I also traveled to Singapore in 1978–from Thailand, between Peace
Corps teaching assignments. I too was fascinated by the emerging city-state, an oasis of calm and order compared to bustling, chaotic Bangkok or Jakarta. Six years later, he returned to Singapore, first as an associate and later as a partner of a U.S. law firm.
Some years prior to Peace Corps, while working with Legal Aid attorneys as a VISTA volunteer, I had briefly considered pursuing a law degree. Instead, after Peace Corps and earning an MA in English as a Second Language, I revisited Singapore on the way to work as a teacher trainer in Galang Refugee Camp in Indonesia, two hours by boat from Singapore. While at Galang, I made periodic trips to Singapore . . . noticing, like Garstang had, how “already some of its gritty charm was being erased by modernization.” Clifford Garstang returned in 2017 to research this book.
I returned again in 2011 to work for two years as an ESL editor. All of this is happenstance; nonetheless, reading The Last Bird of Paradise, I was a bit spooked to find a recurring character in the story with my surname – one Edmund Preston, a fictional English writer. A minor character, but sufficient to give me pause while navigating a story already fraught with perplexity and peril.
. . .
Make that two stories. Garstang presents The Last Bird of Paradise in dual storylines, both set in Singapore, roughly a century apart. Each features a young woman who, after leaving her home country, must struggle to remake her life in this unfamiliar new place. The stories, like the two protagonists, are at once in conversation with, and in counterpoint to, each other.
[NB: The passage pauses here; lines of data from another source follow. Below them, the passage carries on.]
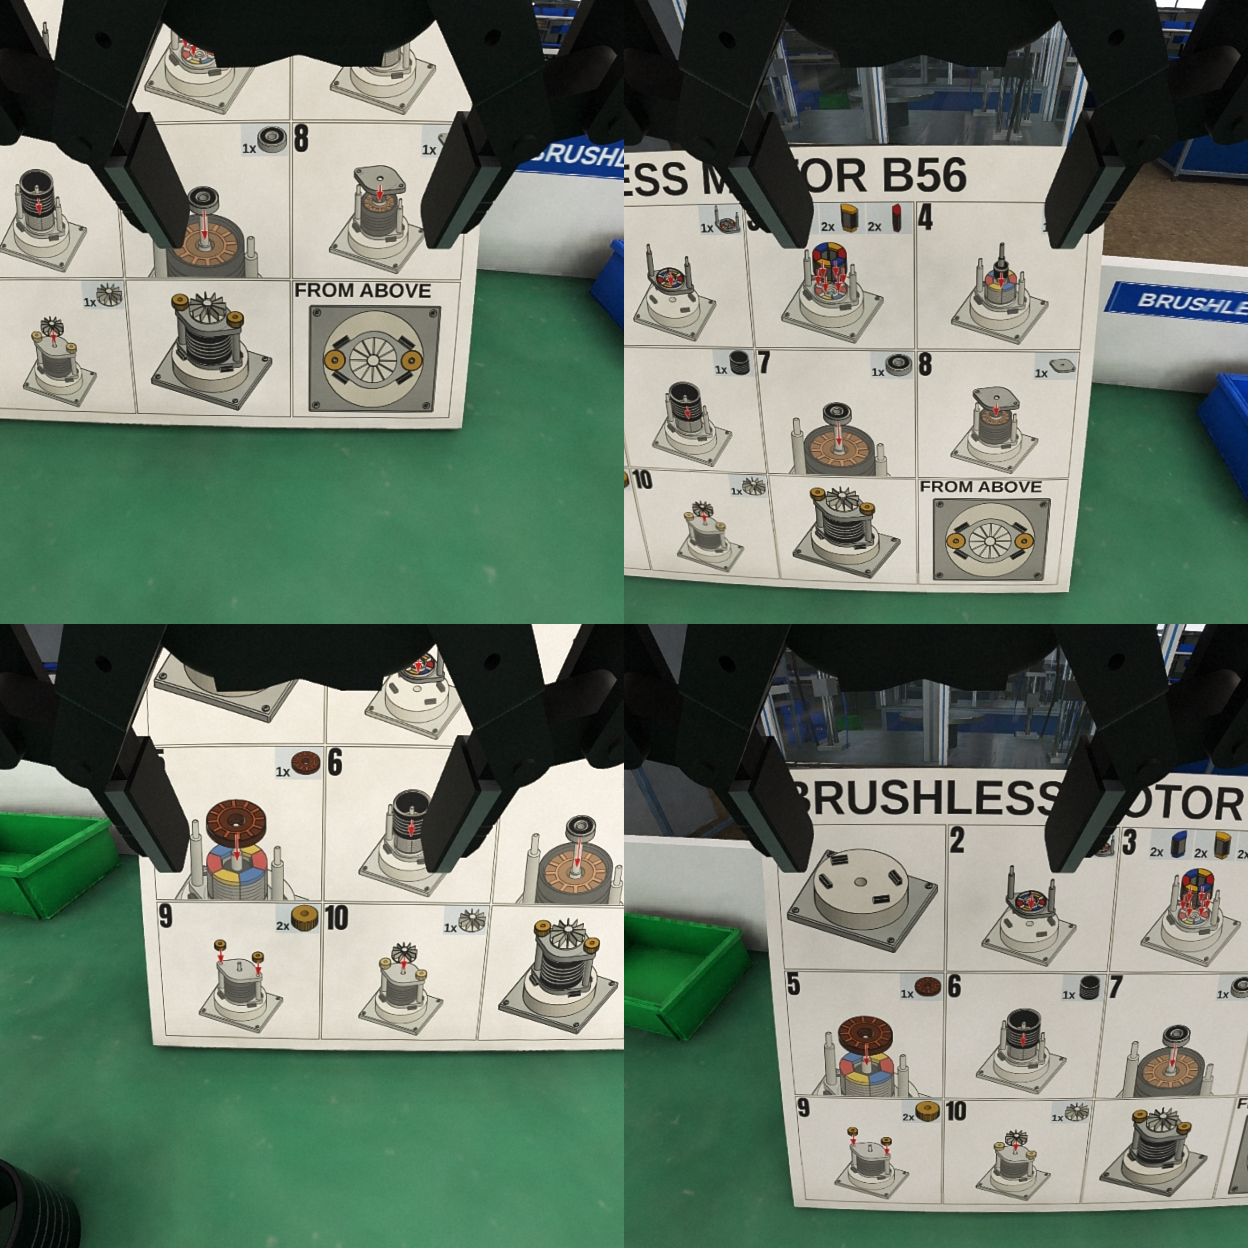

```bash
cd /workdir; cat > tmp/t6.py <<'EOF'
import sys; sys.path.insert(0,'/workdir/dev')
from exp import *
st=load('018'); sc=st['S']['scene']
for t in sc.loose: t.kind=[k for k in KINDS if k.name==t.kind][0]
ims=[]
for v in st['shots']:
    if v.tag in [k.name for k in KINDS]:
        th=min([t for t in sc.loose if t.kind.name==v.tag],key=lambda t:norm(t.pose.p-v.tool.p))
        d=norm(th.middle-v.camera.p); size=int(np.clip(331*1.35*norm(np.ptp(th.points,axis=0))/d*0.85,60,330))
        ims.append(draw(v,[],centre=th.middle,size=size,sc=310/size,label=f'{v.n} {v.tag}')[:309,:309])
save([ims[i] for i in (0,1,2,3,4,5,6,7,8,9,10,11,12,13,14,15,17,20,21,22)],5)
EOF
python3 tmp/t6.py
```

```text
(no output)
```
In the contemporary story, narrated in the third person, Aislinn Givens reluctantly leaves a promising New York City law practice to join her husband, Liam Connolly, when he accepts a promotion as assistant manager at a prominent investment firm in Singapore. Set in the aftermath of the 9/11 attacks, their decision is driven in part by a desire to escape the trauma of those terrorist acts. Both are young, attractive, and smart – elitist types, driven and ambitious, on successful career paths. Both have some serious personal issues. Aislinn, when stressed, is inclined to take pain killers, often with alcohol. She is also, it would seem, subject to hallucinations. Liam has a short temper, which can sometimes flare into violence. As the story progresses, he may or may not be having an affair, may or may not be guilty of unethical business dealings; in any case, he becomes increasingly secretive. Feeling lonely and adrift in Singapore, Aislinn repeatedly asks herself why she came.
It’s a good question, considering her husband’s erratic behavior and her own sense of dislocation and lack of purpose. Through Liam’s boss, the powerful and mysterious TJ Kwan, Aislinn gets a part-time consulting job that helps to make use of her legal skills. She soon wonders if her input is being taken seriously, and whether she got the job so that Liam and Kwan can keep tabs on her.
Visiting a local antiques shop, Aislinn is mesmerized by three paintings from the early twentieth century: “ . . . she noticed a group of paintings on the shop wall, and she froze. One of them, a scene of people in some sort of temple, seemed to move . . . telling her a story.” On impulse, Aislinn purchases the paintings. “There were three of them, each alive in its own way. At the center of the largest of the three, the temple scene, was a woman who was looking right at her, or at the artist, as if daring her to come closer. As she watched, smoke rose from a cauldron next to the woman and the scent of sandalwood drifted toward her. A trio of children danced across the temple courtyard. They laughed and pointed toward her, shouting words she didn’t understand. “Fascinating, isn’t it?” said the shopkeeper, startling Aislinn out of her reverie.”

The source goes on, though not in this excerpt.